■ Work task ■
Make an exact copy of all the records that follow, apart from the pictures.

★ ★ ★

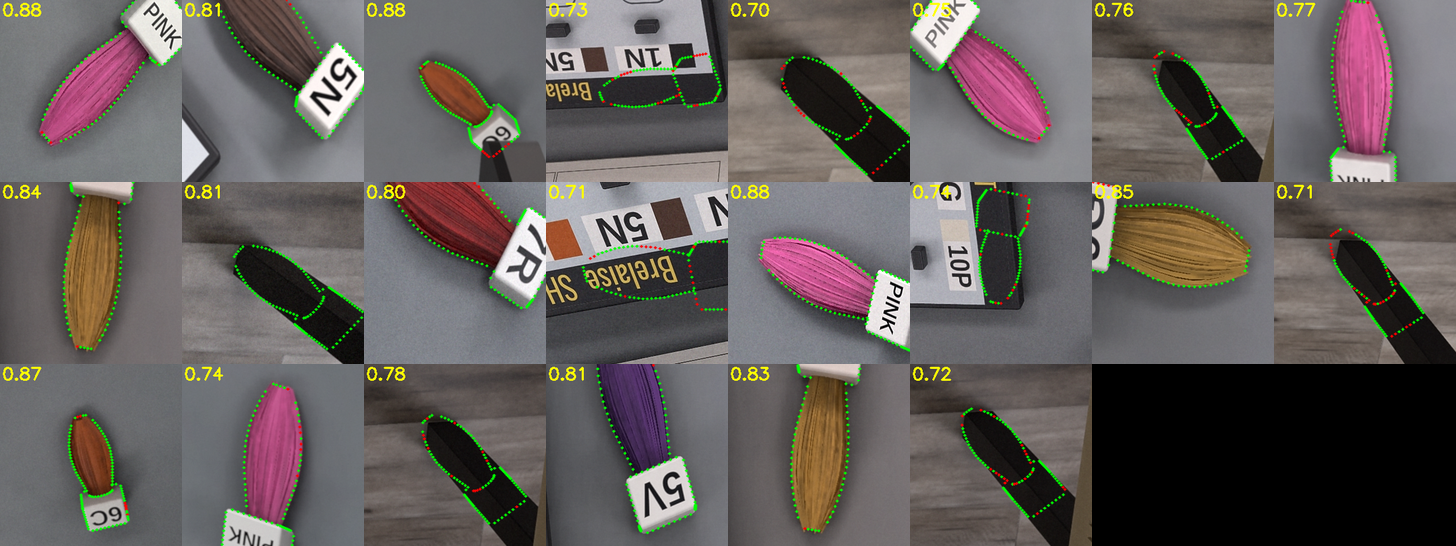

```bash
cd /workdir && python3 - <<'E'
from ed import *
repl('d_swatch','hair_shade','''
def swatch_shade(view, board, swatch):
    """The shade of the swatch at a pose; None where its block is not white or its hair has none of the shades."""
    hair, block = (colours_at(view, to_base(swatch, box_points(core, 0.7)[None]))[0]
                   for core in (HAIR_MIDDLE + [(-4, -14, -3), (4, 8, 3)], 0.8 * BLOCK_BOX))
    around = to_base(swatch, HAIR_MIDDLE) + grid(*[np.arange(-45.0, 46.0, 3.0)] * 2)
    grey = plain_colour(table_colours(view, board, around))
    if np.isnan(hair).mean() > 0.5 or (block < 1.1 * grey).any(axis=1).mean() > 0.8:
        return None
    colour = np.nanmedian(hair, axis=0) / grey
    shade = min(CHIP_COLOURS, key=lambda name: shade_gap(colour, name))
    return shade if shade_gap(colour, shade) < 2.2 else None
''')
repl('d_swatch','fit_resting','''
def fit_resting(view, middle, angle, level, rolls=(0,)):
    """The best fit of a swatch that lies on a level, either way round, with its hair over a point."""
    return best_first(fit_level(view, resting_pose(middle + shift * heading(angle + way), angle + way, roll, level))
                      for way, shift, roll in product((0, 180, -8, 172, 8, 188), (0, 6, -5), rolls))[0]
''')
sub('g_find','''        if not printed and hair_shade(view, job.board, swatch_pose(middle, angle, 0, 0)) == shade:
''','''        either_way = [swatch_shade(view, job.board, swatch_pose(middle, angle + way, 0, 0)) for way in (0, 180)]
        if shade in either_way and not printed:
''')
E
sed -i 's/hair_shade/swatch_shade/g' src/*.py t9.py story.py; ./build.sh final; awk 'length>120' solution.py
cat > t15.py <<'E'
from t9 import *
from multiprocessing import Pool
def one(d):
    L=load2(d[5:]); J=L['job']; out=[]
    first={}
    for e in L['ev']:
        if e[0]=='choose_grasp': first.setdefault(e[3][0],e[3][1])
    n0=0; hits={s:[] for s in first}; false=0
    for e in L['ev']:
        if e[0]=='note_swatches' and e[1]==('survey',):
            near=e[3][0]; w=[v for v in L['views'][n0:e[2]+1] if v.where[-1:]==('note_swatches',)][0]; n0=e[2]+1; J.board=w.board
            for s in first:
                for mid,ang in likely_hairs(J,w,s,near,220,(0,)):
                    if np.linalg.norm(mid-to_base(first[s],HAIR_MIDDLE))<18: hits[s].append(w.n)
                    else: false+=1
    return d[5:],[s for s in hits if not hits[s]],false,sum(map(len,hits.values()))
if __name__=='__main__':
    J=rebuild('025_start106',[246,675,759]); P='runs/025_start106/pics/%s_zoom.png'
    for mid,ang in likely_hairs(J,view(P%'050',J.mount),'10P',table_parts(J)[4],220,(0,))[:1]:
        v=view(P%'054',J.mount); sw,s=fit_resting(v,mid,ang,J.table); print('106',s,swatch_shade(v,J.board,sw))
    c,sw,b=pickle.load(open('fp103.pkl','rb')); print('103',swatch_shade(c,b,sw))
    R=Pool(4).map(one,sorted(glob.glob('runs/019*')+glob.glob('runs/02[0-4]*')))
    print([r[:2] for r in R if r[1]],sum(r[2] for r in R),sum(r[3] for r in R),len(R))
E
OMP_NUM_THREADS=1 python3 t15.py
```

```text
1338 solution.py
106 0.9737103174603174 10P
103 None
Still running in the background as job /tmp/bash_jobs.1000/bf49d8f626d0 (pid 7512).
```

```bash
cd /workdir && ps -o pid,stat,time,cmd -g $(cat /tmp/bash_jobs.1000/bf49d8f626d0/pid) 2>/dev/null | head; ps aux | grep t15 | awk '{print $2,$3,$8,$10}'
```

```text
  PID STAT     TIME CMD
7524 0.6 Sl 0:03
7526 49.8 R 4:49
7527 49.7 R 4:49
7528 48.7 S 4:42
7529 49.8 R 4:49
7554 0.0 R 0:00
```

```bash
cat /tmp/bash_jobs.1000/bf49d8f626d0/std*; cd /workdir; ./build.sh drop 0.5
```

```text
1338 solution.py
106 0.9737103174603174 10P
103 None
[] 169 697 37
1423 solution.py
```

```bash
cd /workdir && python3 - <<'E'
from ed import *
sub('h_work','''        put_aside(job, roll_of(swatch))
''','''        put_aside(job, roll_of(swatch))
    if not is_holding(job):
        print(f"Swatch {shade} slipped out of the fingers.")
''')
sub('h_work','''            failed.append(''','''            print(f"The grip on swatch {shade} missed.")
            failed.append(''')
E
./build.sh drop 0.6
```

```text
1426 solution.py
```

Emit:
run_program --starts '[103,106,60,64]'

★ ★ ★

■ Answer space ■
```bash
cd /workdir && python3 - <<'E'
from ed import *
repl('d_swatch','hair_shade','''
def swatch_shade(view, board, swatch):
    """The shade of the swatch at a pose; None where its block is not white or its hair has none of the shades."""
    hair, block = (colours_at(view, to_base(swatch, box_points(core, 0.7)[None]))[0]
                   for core in (HAIR_MIDDLE + [(-4, -14, -3), (4, 8, 3)], 0.8 * BLOCK_BOX))
    around = to_base(swatch, HAIR_MIDDLE) + grid(*[np.arange(-45.0, 46.0, 3.0)] * 2)
    grey = plain_colour(table_colours(view, board, around))
    if np.isnan(hair).mean() > 0.5 or (block < 1.1 * grey).any(axis=1).mean() > 0.8:
        return None
    colour = np.nanmedian(hair, axis=0) / grey
    shade = min(CHIP_COLOURS, key=lambda name: shade_gap(colour, name))
    return shade if shade_gap(colour, shade) < 2.2 else None
''')
repl('d_swatch','fit_resting','''
def fit_resting(view, middle, angle, level, rolls=(0,)):
    """The best fit of a swatch that lies on a level, either way round, with its hair over a point."""
    return best_first(fit_level(view, resting_pose(middle + shift * heading(angle + way), angle + way, roll, level))
                      for way, shift, roll in product((0, 180, -8, 172, 8, 188), (0, 6, -5), rolls))[0]
''')
sub('g_find','''        if not printed and hair_shade(view, job.board, swatch_pose(middle, angle, 0, 0)) == shade:
''','''        either_way = [swatch_shade(view, job.board, swatch_pose(middle, angle + way, 0, 0)) for way in (0, 180)]
        if shade in either_way and not printed:
''')
E
sed -i 's/hair_shade/swatch_shade/g' src/*.py t9.py story.py; ./build.sh final; awk 'length>120' solution.py
cat > t15.py <<'E'
from t9 import *
from multiprocessing import Pool
def one(d):
    L=load2(d[5:]); J=L['job']; out=[]
    first={}
    for e in L['ev']:
        if e[0]=='choose_grasp': first.setdefault(e[3][0],e[3][1])
    n0=0; hits={s:[] for s in first}; false=0
    for e in L['ev']:
        if e[0]=='note_swatches' and e[1]==('survey',):
            near=e[3][0]; w=[v for v in L['views'][n0:e[2]+1] if v.where[-1:]==('note_swatches',)][0]; n0=e[2]+1; J.board=w.board
            for s in first:
                for mid,ang in likely_hairs(J,w,s,near,220,(0,)):
                    if np.linalg.norm(mid-to_base(first[s],HAIR_MIDDLE))<18: hits[s].append(w.n)
                    else: false+=1
    return d[5:],[s for s in hits if not hits[s]],false,sum(map(len,hits.values()))
if __name__=='__main__':
    J=rebuild('025_start106',[246,675,759]); P='runs/025_start106/pics/%s_zoom.png'
    for mid,ang in likely_hairs(J,view(P%'050',J.mount),'10P',table_parts(J)[4],220,(0,))[:1]:
        v=view(P%'054',J.mount); sw,s=fit_resting(v,mid,ang,J.table); print('106',s,swatch_shade(v,J.board,sw))
    c,sw,b=pickle.load(open('fp103.pkl','rb')); print('103',swatch_shade(c,b,sw))
    R=Pool(4).map(one,sorted(glob.glob('runs/019*')+glob.glob('runs/02[0-4]*')))
    print([r[:2] for r in R if r[1]],sum(r[2] for r in R),sum(r[3] for r in R),len(R))
E
OMP_NUM_THREADS=1 python3 t15.py
```

```text
1338 solution.py
106 0.9737103174603174 10P
103 None
Still running in the background as job /tmp/bash_jobs.1000/bf49d8f626d0 (pid 7512).
```

```bash
cd /workdir && ps -o pid,stat,time,cmd -g $(cat /tmp/bash_jobs.1000/bf49d8f626d0/pid) 2>/dev/null | head; ps aux | grep t15 | awk '{print $2,$3,$8,$10}'
```

```text
  PID STAT     TIME CMD
7524 0.6 Sl 0:03
7526 49.8 R 4:49
7527 49.7 R 4:49
7528 48.7 S 4:42
7529 49.8 R 4:49
7554 0.0 R 0:00
```

```bash
cat /tmp/bash_jobs.1000/bf49d8f626d0/std*; cd /workdir; ./build.sh drop 0.5
```

```text
1338 solution.py
106 0.9737103174603174 10P
103 None
[] 169 697 37
1423 solution.py
```

```bash
cd /workdir && python3 - <<'E'
from ed import *
sub('h_work','''        put_aside(job, roll_of(swatch))
''','''        put_aside(job, roll_of(swatch))
    if not is_holding(job):
        print(f"Swatch {shade} slipped out of the fingers.")
''')
sub('h_work','''            failed.append(''','''            print(f"The grip on swatch {shade} missed.")
            failed.append(''')
E
./build.sh drop 0.6
```

```text
1426 solution.py
```

Emit:
run_program --starts '[103,106,60,64]'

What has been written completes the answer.